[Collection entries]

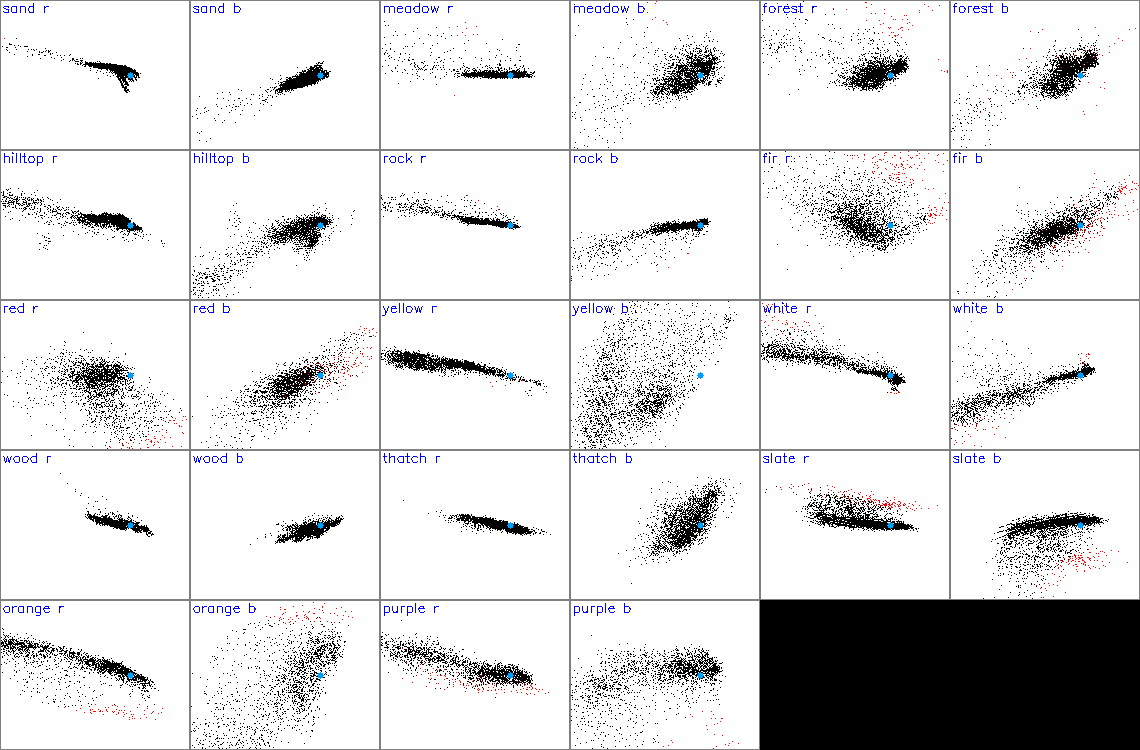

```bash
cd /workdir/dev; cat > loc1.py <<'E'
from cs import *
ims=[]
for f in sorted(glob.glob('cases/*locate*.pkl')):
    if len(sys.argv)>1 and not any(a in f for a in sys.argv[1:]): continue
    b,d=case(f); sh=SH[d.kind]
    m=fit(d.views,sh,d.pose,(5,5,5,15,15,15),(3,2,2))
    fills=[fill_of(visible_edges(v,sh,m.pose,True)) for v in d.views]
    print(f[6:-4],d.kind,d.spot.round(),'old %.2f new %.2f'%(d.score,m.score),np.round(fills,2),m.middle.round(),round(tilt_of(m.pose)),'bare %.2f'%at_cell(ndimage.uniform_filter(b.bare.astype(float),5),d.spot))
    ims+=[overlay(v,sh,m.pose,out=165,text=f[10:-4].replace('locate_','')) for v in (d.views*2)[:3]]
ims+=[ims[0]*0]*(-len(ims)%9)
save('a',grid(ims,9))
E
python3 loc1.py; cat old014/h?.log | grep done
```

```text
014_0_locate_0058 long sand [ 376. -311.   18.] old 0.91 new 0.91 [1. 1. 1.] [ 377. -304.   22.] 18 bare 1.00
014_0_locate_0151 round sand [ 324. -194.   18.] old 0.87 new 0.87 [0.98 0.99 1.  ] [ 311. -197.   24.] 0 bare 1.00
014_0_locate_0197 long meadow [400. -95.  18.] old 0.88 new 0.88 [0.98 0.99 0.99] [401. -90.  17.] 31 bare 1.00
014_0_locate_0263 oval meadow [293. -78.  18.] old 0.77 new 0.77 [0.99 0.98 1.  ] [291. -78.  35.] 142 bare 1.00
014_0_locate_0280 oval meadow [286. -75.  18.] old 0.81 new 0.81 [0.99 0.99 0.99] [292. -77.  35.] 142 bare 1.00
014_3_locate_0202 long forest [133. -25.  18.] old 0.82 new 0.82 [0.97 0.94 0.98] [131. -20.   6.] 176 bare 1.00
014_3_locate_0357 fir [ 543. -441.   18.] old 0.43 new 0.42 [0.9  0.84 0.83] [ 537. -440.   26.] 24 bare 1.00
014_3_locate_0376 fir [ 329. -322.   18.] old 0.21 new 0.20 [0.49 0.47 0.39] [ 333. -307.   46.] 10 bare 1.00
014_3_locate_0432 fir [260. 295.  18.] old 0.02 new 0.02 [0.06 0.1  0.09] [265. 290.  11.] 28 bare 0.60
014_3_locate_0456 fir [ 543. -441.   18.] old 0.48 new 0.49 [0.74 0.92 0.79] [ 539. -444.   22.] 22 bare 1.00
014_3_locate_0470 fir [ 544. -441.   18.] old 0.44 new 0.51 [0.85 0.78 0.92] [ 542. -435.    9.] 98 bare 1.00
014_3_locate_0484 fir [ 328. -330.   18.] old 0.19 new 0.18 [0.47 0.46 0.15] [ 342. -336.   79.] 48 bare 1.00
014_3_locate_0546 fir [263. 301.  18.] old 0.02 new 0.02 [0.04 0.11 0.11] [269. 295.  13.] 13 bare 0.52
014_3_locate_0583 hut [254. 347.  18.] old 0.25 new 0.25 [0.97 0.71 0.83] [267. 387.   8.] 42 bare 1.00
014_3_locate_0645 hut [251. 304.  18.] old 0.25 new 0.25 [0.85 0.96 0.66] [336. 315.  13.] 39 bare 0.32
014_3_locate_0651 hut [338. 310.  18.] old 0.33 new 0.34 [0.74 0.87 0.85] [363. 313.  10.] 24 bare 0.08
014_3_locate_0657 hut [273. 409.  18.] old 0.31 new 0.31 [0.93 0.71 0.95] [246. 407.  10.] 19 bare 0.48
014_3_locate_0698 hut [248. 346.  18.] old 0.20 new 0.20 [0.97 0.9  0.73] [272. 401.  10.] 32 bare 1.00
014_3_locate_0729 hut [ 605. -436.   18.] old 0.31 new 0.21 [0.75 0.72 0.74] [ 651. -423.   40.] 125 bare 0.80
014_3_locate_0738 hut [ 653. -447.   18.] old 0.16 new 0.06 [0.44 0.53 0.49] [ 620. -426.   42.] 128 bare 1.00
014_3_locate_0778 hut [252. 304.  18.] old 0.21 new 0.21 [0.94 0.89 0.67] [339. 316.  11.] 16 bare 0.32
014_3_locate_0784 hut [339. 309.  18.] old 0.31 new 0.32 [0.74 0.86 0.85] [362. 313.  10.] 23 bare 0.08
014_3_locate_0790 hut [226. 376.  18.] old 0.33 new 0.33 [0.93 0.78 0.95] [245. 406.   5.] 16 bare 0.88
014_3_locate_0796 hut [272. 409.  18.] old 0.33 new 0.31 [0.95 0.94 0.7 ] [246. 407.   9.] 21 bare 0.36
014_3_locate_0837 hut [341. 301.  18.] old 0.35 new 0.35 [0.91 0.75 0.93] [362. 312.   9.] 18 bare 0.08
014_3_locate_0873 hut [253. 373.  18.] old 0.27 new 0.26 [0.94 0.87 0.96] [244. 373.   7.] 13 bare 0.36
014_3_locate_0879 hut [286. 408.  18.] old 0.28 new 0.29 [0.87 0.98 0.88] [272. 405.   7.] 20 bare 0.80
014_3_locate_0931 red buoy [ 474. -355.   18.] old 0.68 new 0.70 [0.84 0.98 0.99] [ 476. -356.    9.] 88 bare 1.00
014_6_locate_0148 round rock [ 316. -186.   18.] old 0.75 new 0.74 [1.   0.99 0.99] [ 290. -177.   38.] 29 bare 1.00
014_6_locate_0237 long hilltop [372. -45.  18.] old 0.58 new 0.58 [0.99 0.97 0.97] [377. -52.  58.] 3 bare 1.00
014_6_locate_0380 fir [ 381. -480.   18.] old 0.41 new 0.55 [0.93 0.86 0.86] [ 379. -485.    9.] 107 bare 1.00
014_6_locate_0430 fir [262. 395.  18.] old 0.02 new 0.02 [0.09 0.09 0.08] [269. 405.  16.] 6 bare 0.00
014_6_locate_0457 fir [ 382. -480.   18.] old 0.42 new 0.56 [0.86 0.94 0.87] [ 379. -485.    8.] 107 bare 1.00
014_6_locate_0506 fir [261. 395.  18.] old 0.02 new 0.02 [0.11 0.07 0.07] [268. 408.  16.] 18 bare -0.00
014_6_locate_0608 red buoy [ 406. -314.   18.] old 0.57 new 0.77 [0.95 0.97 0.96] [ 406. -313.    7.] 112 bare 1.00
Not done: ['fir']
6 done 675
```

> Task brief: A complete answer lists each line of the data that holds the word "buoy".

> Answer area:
014_3_locate_0931 red buoy [ 474. -355.   18.] old 0.68 new 0.70 [0.84 0.98 0.99] [ 476. -356.    9.] 88 bare 1.00
014_6_locate_0608 red buoy [ 406. -314.   18.] old 0.57 new 0.77 [0.95 0.97 0.96] [ 406. -313.    7.] 112 bare 1.00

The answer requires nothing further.